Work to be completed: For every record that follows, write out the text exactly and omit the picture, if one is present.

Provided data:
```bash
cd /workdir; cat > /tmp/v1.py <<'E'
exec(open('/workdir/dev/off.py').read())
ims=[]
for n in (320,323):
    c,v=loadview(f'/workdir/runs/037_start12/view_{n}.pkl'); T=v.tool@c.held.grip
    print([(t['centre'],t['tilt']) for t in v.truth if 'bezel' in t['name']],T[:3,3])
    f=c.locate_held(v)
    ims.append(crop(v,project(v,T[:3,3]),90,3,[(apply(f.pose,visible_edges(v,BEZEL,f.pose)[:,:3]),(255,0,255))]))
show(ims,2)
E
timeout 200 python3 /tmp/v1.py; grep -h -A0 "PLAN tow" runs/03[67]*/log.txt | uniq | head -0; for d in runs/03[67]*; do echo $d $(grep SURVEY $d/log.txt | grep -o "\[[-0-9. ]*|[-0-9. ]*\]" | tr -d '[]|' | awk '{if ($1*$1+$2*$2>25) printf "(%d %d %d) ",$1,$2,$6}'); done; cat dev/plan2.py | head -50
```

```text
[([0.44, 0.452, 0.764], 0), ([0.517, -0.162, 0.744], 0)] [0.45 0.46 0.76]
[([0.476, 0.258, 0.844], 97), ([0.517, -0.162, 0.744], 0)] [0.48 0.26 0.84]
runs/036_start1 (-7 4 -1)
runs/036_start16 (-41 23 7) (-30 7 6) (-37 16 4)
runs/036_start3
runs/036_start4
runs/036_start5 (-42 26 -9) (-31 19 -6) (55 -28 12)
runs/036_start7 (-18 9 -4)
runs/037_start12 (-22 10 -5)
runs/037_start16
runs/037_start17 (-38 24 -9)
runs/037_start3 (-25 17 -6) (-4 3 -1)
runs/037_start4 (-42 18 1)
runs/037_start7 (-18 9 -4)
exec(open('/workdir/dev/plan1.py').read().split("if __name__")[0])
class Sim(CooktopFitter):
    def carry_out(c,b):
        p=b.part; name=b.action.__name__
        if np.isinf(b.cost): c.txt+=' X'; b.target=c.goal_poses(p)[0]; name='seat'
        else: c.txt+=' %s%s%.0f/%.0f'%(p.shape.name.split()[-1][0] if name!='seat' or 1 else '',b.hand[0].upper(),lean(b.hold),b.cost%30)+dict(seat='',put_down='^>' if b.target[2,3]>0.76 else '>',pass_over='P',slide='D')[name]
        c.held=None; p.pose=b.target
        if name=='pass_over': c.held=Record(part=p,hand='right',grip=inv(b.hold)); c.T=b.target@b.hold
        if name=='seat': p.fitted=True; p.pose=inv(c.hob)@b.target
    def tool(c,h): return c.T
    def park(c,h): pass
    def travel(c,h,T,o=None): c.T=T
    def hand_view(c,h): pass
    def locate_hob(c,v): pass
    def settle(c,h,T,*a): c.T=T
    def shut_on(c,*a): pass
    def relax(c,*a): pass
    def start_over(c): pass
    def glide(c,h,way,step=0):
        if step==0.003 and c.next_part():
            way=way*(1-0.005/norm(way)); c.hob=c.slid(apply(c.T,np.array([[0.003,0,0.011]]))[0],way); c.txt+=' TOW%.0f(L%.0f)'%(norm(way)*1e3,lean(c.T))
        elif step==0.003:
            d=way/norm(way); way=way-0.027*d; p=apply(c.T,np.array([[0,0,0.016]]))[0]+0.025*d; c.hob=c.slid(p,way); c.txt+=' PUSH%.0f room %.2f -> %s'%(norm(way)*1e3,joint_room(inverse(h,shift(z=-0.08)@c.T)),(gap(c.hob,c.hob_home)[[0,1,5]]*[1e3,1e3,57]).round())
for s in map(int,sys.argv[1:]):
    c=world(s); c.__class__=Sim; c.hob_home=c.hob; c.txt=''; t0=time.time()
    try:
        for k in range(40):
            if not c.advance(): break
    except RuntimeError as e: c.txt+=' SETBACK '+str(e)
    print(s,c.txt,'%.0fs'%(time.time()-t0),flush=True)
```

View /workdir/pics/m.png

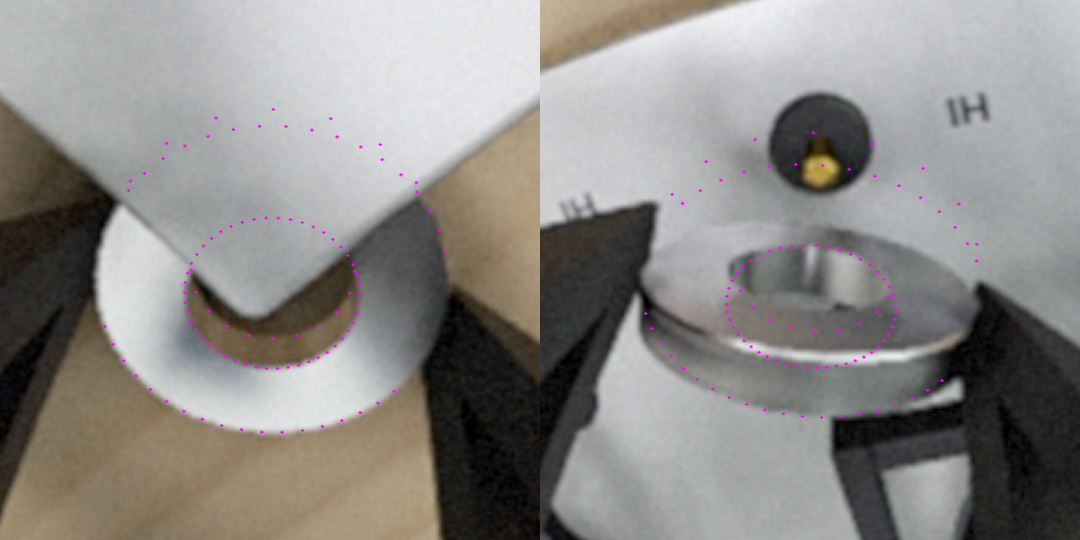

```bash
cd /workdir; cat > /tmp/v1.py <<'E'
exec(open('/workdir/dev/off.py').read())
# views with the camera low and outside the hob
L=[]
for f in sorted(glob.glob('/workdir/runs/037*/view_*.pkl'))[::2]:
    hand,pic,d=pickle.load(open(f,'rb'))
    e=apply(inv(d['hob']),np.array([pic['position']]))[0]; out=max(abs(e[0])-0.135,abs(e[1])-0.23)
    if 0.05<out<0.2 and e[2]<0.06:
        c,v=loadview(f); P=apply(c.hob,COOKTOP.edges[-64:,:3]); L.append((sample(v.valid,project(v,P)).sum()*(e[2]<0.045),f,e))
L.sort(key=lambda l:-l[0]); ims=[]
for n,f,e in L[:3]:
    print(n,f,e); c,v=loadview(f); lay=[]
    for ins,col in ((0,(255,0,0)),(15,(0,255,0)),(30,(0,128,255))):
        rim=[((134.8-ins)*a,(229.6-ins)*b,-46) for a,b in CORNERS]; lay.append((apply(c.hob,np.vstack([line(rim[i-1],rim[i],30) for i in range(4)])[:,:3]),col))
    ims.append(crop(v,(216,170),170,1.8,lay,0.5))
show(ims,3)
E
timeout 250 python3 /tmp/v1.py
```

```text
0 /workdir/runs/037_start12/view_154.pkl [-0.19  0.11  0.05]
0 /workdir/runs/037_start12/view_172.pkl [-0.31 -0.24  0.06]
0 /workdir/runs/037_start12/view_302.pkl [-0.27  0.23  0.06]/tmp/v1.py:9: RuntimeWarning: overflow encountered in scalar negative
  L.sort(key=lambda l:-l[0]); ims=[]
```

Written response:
```bash
cd /workdir; cat > /tmp/v1.py <<'E'
exec(open('/workdir/dev/off.py').read())
ims=[]
for n in (320,323):
    c,v=loadview(f'/workdir/runs/037_start12/view_{n}.pkl'); T=v.tool@c.held.grip
    print([(t['centre'],t['tilt']) for t in v.truth if 'bezel' in t['name']],T[:3,3])
    f=c.locate_held(v)
    ims.append(crop(v,project(v,T[:3,3]),90,3,[(apply(f.pose,visible_edges(v,BEZEL,f.pose)[:,:3]),(255,0,255))]))
show(ims,2)
E
timeout 200 python3 /tmp/v1.py; grep -h -A0 "PLAN tow" runs/03[67]*/log.txt | uniq | head -0; for d in runs/03[67]*; do echo $d $(grep SURVEY $d/log.txt | grep -o "\[[-0-9. ]*|[-0-9. ]*\]" | tr -d '[]|' | awk '{if ($1*$1+$2*$2>25) printf "(%d %d %d) ",$1,$2,$6}'); done; cat dev/plan2.py | head -50
```

```text
[([0.44, 0.452, 0.764], 0), ([0.517, -0.162, 0.744], 0)] [0.45 0.46 0.76]
[([0.476, 0.258, 0.844], 97), ([0.517, -0.162, 0.744], 0)] [0.48 0.26 0.84]
runs/036_start1 (-7 4 -1)
runs/036_start16 (-41 23 7) (-30 7 6) (-37 16 4)
runs/036_start3
runs/036_start4
runs/036_start5 (-42 26 -9) (-31 19 -6) (55 -28 12)
runs/036_start7 (-18 9 -4)
runs/037_start12 (-22 10 -5)
runs/037_start16
runs/037_start17 (-38 24 -9)
runs/037_start3 (-25 17 -6) (-4 3 -1)
runs/037_start4 (-42 18 1)
runs/037_start7 (-18 9 -4)
exec(open('/workdir/dev/plan1.py').read().split("if __name__")[0])
class Sim(CooktopFitter):
    def carry_out(c,b):
        p=b.part; name=b.action.__name__
        if np.isinf(b.cost): c.txt+=' X'; b.target=c.goal_poses(p)[0]; name='seat'
        else: c.txt+=' %s%s%.0f/%.0f'%(p.shape.name.split()[-1][0] if name!='seat' or 1 else '',b.hand[0].upper(),lean(b.hold),b.cost%30)+dict(seat='',put_down='^>' if b.target[2,3]>0.76 else '>',pass_over='P',slide='D')[name]
        c.held=None; p.pose=b.target
        if name=='pass_over': c.held=Record(part=p,hand='right',grip=inv(b.hold)); c.T=b.target@b.hold
        if name=='seat': p.fitted=True; p.pose=inv(c.hob)@b.target
    def tool(c,h): return c.T
    def park(c,h): pass
    def travel(c,h,T,o=None): c.T=T
    def hand_view(c,h): pass
    def locate_hob(c,v): pass
    def settle(c,h,T,*a): c.T=T
    def shut_on(c,*a): pass
    def relax(c,*a): pass
    def start_over(c): pass
    def glide(c,h,way,step=0):
        if step==0.003 and c.next_part():
            way=way*(1-0.005/norm(way)); c.hob=c.slid(apply(c.T,np.array([[0.003,0,0.011]]))[0],way); c.txt+=' TOW%.0f(L%.0f)'%(norm(way)*1e3,lean(c.T))
        elif step==0.003:
            d=way/norm(way); way=way-0.027*d; p=apply(c.T,np.array([[0,0,0.016]]))[0]+0.025*d; c.hob=c.slid(p,way); c.txt+=' PUSH%.0f room %.2f -> %s'%(norm(way)*1e3,joint_room(inverse(h,shift(z=-0.08)@c.T)),(gap(c.hob,c.hob_home)[[0,1,5]]*[1e3,1e3,57]).round())
for s in map(int,sys.argv[1:]):
    c=world(s); c.__class__=Sim; c.hob_home=c.hob; c.txt=''; t0=time.time()
    try:
        for k in range(40):
            if not c.advance(): break
    except RuntimeError as e: c.txt+=' SETBACK '+str(e)
    print(s,c.txt,'%.0fs'%(time.time()-t0),flush=True)
```

View /workdir/pics/m.png


```bash
cd /workdir; cat > /tmp/v1.py <<'E'
exec(open('/workdir/dev/off.py').read())
# views with the camera low and outside the hob
L=[]
for f in sorted(glob.glob('/workdir/runs/037*/view_*.pkl'))[::2]:
    hand,pic,d=pickle.load(open(f,'rb'))
    e=apply(inv(d['hob']),np.array([pic['position']]))[0]; out=max(abs(e[0])-0.135,abs(e[1])-0.23)
    if 0.05<out<0.2 and e[2]<0.06:
        c,v=loadview(f); P=apply(c.hob,COOKTOP.edges[-64:,:3]); L.append((sample(v.valid,project(v,P)).sum()*(e[2]<0.045),f,e))
L.sort(key=lambda l:-l[0]); ims=[]
for n,f,e in L[:3]:
    print(n,f,e); c,v=loadview(f); lay=[]
    for ins,col in ((0,(255,0,0)),(15,(0,255,0)),(30,(0,128,255))):
        rim=[((134.8-ins)*a,(229.6-ins)*b,-46) for a,b in CORNERS]; lay.append((apply(c.hob,np.vstack([line(rim[i-1],rim[i],30) for i in range(4)])[:,:3]),col))
    ims.append(crop(v,(216,170),170,1.8,lay,0.5))
show(ims,3)
E
timeout 250 python3 /tmp/v1.py
```

```text
0 /workdir/runs/037_start12/view_154.pkl [-0.19  0.11  0.05]
0 /workdir/runs/037_start12/view_172.pkl [-0.31 -0.24  0.06]
0 /workdir/runs/037_start12/view_302.pkl [-0.27  0.23  0.06]/tmp/v1.py:9: RuntimeWarning: overflow encountered in scalar negative
  L.sort(key=lambda l:-l[0]); ims=[]
```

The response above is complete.